Cuando pasaron los años, en las despobladas estancias de la jubilación, el Comisario Alberto Paniagua se acordó de un viejo crimen, con el cansancio habitual del que visita un lugar ya conocido. No se acordó por casualidad, sino a causa de un pedazo de papel que le deslizaron sobre la mesa del café en donde aireaba sus inquietudes. Las pocas líneas del mensaje no llegaban a un párrafo. Sin embargo, esas palabras tenían el peso del campanario de la iglesia colonial, la torre maciza que los españoles construyeron contra el espanto de los terremotos. Cuando lo leyó, el comisario se fue para atrás en el tiempo, a la mañana en que se había enterado del delito. Esa mañana, Paniagua estaba sentado delante de la vieja computadora que le había vendido un mercader oriental, quien lograba el sospechoso milagro de ofrecer objetos onerosos a precios posibles. El comisario se entretenía con un juego de Internet y, simultáneamente, se imaginaba el almuerzo que su mujer le iba a preparar. Dentro de una hora sería la pausa, y se le hizo agua la boca, qué desperdicio, cuando pensó en el caldo de arroz con pollo, destemplado de limón, que seguramente lo esperaba en casa. Le faltaba una palabra para terminar el crucigrama y levantó la cabeza, como buscando inspiración, como si la mosca que estaba pugnando por entrar a través del vidrio de la ventana le fuera a soplar la respuesta. En lugar del aliento divino, vio que venía corriendo una chica, como si alguien la persiguiera. No sabía que esa visita le iba a quitar no solo el almuerzo, sino el sueño de tantas noches.

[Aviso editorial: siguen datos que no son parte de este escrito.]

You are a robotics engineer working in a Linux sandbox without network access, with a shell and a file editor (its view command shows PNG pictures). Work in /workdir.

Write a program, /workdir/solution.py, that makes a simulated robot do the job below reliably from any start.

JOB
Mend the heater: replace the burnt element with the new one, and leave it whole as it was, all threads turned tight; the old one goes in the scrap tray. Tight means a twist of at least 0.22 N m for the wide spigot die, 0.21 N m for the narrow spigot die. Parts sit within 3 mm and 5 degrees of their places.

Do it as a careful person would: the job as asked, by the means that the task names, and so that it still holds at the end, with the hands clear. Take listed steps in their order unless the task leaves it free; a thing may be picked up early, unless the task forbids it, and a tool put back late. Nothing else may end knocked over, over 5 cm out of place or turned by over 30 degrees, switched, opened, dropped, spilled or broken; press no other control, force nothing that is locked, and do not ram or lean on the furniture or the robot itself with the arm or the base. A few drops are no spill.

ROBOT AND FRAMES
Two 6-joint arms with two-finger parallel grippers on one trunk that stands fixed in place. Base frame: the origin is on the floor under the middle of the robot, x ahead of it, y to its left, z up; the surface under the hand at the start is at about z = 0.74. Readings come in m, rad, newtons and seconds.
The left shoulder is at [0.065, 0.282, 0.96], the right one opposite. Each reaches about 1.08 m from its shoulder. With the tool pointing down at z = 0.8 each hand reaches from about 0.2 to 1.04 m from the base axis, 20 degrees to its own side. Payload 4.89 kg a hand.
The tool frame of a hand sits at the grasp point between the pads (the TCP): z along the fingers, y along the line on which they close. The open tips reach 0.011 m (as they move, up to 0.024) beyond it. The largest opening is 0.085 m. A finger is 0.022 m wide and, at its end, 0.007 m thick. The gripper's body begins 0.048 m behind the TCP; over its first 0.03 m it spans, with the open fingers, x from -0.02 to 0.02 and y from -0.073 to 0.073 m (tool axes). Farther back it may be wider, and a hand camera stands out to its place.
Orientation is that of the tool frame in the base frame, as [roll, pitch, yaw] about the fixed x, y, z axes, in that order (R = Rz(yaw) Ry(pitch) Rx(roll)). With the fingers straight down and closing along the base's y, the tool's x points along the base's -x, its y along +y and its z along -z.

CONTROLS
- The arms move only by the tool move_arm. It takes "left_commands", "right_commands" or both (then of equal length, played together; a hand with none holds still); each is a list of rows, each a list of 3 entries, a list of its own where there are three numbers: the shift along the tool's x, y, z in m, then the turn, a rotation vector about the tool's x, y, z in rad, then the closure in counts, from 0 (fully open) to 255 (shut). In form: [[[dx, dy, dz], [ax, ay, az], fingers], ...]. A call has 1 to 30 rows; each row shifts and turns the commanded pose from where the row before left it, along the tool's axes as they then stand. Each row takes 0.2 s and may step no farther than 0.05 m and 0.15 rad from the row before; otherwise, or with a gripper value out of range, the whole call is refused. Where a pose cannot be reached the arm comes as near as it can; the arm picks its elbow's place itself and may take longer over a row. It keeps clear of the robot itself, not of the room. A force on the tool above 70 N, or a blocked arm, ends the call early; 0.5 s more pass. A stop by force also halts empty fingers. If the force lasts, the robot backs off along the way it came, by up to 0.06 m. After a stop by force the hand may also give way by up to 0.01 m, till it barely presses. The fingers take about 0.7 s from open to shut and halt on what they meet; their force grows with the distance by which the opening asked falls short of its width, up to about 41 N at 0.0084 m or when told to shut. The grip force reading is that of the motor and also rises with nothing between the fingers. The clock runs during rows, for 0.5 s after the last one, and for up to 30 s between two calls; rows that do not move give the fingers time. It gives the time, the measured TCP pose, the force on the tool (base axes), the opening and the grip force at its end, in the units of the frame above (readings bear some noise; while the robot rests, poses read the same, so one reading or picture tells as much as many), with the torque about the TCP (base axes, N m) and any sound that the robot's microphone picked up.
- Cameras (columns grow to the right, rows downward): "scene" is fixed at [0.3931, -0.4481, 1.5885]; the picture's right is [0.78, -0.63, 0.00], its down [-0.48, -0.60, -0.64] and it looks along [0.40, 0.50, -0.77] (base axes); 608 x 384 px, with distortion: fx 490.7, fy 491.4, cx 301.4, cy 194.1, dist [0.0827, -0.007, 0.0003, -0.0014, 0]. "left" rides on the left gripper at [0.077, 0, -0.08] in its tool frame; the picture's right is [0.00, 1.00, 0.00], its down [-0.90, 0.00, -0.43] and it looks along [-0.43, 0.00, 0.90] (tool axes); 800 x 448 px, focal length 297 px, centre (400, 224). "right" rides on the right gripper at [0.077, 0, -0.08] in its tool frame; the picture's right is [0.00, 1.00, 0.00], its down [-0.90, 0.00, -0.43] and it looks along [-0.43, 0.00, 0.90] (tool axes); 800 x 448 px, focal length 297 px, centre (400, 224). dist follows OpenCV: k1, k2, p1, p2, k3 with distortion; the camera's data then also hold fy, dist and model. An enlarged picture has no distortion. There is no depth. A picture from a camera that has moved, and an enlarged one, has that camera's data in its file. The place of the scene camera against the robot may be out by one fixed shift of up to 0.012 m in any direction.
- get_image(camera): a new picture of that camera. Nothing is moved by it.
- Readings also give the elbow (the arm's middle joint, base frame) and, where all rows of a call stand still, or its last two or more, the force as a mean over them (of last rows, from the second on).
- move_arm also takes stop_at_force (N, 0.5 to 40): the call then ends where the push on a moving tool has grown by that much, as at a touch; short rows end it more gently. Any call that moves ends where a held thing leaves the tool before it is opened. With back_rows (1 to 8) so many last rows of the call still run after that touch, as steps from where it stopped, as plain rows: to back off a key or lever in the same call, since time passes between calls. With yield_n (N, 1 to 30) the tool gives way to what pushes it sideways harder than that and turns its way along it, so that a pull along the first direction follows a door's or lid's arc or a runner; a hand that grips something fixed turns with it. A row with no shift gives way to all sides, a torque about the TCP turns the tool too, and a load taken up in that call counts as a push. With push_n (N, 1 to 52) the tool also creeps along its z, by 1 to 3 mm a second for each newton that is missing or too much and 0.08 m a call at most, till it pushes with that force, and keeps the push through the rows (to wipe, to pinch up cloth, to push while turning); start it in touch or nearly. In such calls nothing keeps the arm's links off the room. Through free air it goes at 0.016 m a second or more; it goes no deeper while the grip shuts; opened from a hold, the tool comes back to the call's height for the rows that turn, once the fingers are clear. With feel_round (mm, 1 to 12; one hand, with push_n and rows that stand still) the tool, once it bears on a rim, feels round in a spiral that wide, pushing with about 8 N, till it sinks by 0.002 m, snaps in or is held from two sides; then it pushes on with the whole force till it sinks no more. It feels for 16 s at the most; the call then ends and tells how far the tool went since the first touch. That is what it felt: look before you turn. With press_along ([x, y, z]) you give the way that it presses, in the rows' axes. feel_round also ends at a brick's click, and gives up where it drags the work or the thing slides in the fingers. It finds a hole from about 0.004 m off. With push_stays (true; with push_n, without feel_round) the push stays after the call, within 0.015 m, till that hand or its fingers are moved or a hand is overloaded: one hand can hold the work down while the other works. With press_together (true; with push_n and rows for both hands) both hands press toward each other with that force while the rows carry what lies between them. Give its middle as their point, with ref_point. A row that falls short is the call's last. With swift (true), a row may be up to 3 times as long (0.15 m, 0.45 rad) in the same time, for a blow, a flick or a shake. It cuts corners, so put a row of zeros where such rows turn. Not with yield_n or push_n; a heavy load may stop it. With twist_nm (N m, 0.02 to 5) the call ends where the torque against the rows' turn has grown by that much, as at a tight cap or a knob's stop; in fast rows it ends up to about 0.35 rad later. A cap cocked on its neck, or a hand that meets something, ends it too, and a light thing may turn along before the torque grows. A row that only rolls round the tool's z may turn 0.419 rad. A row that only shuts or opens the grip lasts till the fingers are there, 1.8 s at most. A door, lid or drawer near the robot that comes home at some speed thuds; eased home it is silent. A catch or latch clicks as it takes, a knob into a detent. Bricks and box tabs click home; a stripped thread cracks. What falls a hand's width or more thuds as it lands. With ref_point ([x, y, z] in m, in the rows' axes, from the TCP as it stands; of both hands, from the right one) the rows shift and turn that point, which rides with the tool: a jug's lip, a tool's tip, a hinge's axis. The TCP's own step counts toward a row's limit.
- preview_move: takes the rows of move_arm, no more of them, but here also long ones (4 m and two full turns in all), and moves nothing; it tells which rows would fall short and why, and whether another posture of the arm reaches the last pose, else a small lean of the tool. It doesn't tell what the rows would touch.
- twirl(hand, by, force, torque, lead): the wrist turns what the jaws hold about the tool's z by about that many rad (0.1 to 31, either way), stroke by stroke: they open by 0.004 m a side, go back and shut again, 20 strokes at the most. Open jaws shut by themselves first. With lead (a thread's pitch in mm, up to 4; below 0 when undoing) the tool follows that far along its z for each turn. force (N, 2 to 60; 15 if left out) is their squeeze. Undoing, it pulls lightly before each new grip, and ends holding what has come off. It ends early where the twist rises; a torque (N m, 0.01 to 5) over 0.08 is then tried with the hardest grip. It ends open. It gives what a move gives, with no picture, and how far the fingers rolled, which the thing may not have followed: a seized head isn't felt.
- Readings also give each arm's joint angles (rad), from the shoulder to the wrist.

Era Sandrita Rubio, hija de una de las familias bien del pueblo. Venía como tropezando, como si se fuera a caer de un momento a otro. Entró a la comisaría y no gritó, como podía esperarse. Solo dijo: “Lo mataron, comisario, lo mataron”. Sandrita era así, desde la infancia. Callada, quitada de ruidos, no conocía el énfasis. Ahora que había superado los veinte años no es que hubiera cambiado mucho. “Lo mataron, comisario”, repitió, apoyada en el umbral de la puerta. “¿A quién?”, le preguntó Paniagua. “A Claudio, a mi novio.” “¿Claudio?”, Paniagua conocía a todo el pueblo. “Sí, comisario, venga, lo acabo de encontrar muerto”. Paniagua se volteó, le hizo un gesto a Secundino Ramos, el sargento que se mantenía mente en blanco en su oficina, y saltaron los tres sobre el Hi Lux que todos le envidiaban a la policía nacional. En el camino, unos cinco minutos, Sandrita dijo que había llamado por teléfono a Claudio, pero que no le había contestado. Por eso, había ido a buscarlo al chalet de familia de las afueras del pueblo, y no le había abierto. Entonces, dijo la muchacha, me salté la pared del jardín y entré. “¿Tenés llave?” le preguntó Paniagua. “No, la puerta estaba entrecerrada. Allí nomás, al final del corredor de la entrada, estaba Claudio, tirado en el suelo, entre tanta sangre. No sé cómo, entendí que estaba muerto. Me vine corriendo a la comisaría”. En eso llegaron delante del portón del chalet. “Secundino”, ordenó el comisario, “abrí esta porquería”. Ramos mantenía, en el picop, una hermosa cizalla que se había demostrado de gran utilidad no solo para romper candados. La cadena voló al segundo intento y los tres se precipitaron al interior de la casa. El jardín no era muy grande y en un par de pasos llegaron a la puerta, que Sandrita había dejado entreabierta. El primero que entró fue el comisario. Afuera, como si estorbara, se quedó la joven.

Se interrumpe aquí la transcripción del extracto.